3. Insight(s) gained simultaneously by audience and character.
HINT: These are three of nine key elements.
It is essential to recognize that there is a considerable difference between the audience not having all of the information — yet enthusiastic to go on with the story — and an audience befuddled.
The postproduction exploration into the distribution of information was summed-up vividly by one o
f my thesis students: After many months of intense work on his feature length project, he announced, “I’ve come to realize that my screenplay only got me my dailies. I still had to find my film.”

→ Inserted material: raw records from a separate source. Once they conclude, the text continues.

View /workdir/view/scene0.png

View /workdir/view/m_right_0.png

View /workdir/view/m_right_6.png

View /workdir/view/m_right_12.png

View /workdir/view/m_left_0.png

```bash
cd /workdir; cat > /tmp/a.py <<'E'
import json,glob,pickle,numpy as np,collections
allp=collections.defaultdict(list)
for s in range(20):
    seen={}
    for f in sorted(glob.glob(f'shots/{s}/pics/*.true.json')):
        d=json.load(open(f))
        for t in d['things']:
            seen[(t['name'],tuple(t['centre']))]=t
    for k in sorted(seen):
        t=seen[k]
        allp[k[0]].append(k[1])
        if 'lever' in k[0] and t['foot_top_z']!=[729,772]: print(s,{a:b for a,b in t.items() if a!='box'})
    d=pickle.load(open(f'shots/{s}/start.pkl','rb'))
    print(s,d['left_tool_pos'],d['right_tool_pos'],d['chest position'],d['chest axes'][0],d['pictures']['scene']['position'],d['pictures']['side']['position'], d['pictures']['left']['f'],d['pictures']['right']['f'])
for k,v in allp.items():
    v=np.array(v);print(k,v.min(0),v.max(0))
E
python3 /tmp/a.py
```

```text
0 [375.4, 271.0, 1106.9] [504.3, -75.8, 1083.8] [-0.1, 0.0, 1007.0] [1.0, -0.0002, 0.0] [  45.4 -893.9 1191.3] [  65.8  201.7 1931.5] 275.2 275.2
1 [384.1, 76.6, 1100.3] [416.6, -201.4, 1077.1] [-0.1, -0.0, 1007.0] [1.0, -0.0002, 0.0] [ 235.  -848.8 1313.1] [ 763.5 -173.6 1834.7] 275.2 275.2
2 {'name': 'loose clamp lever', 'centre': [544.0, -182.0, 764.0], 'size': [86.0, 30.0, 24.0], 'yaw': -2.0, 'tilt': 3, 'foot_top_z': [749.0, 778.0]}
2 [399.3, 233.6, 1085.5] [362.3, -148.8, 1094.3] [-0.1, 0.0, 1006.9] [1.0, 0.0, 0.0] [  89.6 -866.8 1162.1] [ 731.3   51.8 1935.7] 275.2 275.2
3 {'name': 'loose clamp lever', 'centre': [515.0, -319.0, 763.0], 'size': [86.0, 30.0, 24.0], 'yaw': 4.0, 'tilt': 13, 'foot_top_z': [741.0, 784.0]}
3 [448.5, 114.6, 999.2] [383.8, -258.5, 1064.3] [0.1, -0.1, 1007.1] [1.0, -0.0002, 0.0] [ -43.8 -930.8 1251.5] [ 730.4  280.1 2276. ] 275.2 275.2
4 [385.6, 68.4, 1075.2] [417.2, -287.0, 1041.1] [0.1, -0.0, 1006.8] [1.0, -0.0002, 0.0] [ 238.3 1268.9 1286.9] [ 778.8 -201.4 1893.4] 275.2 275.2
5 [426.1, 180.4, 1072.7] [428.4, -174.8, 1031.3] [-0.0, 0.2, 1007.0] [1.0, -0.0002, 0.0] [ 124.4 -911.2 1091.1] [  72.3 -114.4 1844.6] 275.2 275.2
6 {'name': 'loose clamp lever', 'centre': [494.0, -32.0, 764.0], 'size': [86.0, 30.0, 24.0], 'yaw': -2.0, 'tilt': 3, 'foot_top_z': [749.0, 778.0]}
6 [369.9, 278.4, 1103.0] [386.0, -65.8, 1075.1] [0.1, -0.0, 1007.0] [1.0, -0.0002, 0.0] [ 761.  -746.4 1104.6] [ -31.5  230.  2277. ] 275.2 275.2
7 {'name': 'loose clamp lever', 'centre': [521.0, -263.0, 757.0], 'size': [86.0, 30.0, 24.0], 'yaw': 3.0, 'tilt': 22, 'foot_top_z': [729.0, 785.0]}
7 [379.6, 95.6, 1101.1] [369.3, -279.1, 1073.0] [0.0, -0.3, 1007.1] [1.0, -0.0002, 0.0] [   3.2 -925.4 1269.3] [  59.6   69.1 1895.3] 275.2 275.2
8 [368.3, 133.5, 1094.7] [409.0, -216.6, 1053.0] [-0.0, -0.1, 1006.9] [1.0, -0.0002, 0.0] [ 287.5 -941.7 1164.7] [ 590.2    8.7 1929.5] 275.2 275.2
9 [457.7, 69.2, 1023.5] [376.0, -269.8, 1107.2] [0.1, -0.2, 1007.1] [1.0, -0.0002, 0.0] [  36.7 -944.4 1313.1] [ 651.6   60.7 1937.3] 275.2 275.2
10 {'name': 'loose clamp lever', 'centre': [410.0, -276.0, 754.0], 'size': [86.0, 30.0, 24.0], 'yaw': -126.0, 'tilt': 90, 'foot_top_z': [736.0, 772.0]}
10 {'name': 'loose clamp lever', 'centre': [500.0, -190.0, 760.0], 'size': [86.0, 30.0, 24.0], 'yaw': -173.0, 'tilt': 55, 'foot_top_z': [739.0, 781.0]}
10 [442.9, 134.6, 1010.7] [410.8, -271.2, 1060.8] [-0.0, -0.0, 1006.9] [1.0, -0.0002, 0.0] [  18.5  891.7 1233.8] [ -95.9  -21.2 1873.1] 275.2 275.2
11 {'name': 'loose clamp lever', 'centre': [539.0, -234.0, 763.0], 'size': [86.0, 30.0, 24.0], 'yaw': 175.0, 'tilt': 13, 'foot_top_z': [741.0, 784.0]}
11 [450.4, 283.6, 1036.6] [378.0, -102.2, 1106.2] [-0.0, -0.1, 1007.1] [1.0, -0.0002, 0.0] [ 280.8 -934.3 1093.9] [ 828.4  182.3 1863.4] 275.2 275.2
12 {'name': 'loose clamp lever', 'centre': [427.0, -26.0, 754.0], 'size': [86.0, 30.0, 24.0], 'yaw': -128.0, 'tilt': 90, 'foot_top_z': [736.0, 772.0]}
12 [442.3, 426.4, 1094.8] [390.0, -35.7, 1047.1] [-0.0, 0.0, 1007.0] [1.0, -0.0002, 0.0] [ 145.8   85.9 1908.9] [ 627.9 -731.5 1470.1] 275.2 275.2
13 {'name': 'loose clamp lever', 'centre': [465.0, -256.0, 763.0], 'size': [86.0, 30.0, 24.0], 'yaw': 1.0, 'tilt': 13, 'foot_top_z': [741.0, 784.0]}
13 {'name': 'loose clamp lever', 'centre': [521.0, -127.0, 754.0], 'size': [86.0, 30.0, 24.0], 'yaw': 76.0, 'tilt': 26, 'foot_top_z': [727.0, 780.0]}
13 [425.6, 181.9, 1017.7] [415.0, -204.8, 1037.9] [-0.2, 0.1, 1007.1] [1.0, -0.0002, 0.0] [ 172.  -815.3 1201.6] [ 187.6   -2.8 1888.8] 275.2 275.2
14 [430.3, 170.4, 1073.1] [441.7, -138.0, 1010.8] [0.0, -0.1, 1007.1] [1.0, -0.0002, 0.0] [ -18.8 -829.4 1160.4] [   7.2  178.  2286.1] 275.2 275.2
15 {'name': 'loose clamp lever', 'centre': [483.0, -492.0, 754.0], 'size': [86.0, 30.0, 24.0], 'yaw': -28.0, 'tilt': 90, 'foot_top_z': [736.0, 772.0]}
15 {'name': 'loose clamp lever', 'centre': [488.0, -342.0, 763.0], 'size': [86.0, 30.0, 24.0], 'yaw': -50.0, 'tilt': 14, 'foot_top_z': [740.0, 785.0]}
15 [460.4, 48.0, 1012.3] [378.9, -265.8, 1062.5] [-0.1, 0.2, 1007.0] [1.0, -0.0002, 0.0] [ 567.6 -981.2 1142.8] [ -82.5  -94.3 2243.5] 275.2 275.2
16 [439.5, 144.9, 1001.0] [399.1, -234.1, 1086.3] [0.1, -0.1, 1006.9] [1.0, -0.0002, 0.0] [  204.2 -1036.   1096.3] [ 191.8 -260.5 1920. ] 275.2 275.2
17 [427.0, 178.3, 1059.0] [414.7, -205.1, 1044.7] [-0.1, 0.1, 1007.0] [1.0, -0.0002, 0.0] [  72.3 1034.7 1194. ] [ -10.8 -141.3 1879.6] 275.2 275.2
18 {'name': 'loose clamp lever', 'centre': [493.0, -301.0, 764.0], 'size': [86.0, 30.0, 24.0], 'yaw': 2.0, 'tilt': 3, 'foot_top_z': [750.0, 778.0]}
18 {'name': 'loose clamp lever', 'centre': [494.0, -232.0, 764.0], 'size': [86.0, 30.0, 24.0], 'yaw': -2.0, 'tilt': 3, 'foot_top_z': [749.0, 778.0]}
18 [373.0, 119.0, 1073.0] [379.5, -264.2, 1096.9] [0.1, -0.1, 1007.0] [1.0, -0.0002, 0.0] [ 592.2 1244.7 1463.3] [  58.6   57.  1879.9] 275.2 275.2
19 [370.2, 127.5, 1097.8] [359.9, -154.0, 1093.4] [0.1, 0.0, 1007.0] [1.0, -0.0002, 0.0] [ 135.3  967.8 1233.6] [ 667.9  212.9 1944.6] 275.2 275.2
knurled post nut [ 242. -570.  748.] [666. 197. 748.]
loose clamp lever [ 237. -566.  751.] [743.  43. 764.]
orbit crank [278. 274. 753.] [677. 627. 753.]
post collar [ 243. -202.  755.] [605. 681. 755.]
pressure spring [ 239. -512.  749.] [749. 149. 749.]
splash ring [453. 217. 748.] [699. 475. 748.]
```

TIP & HINT: ‘Finding’ a film demands a readiness to shuffle scenes; and this directs the editor to a rearrangement of sequences.
TEN
zoom-in
from
the cosmos
“To teach is to learn twice.”
— Joseph Joubert
Teaching film editing has made me more attentive to the overall progression of the filmmaking collaboration than if I’d simply worked as a film editor. It has made me aware of ‘misleading’ terminologies.
The term Master Shot communicates immense importance and worth. The term Cut Away/Insert communicates slim value. Yet their concrete significance is lopsided. The Master Shot might well ‘play’ an entire scene, but it is fundamentally a paradigm of theatre — and all too frequently ‘opens’ every scene in a screenplay. The Cut Away/Insert is often considered a ‘piece of protection’ permitting the editor to ‘get out of trouble’ by using it in brief, then to return to the ‘real shots’ of the scene. It is of far more value; and seldom mentioned in a script.
The Cut Away/Insert is a Close-Up, or Extreme Close-Up, of a ‘bit’ of a subject, or an object. It is the fulfillment of the proverb, “A picture is worth a thousand words.” It is, therefore, capable of swift, simple, and absorbing storyshowing!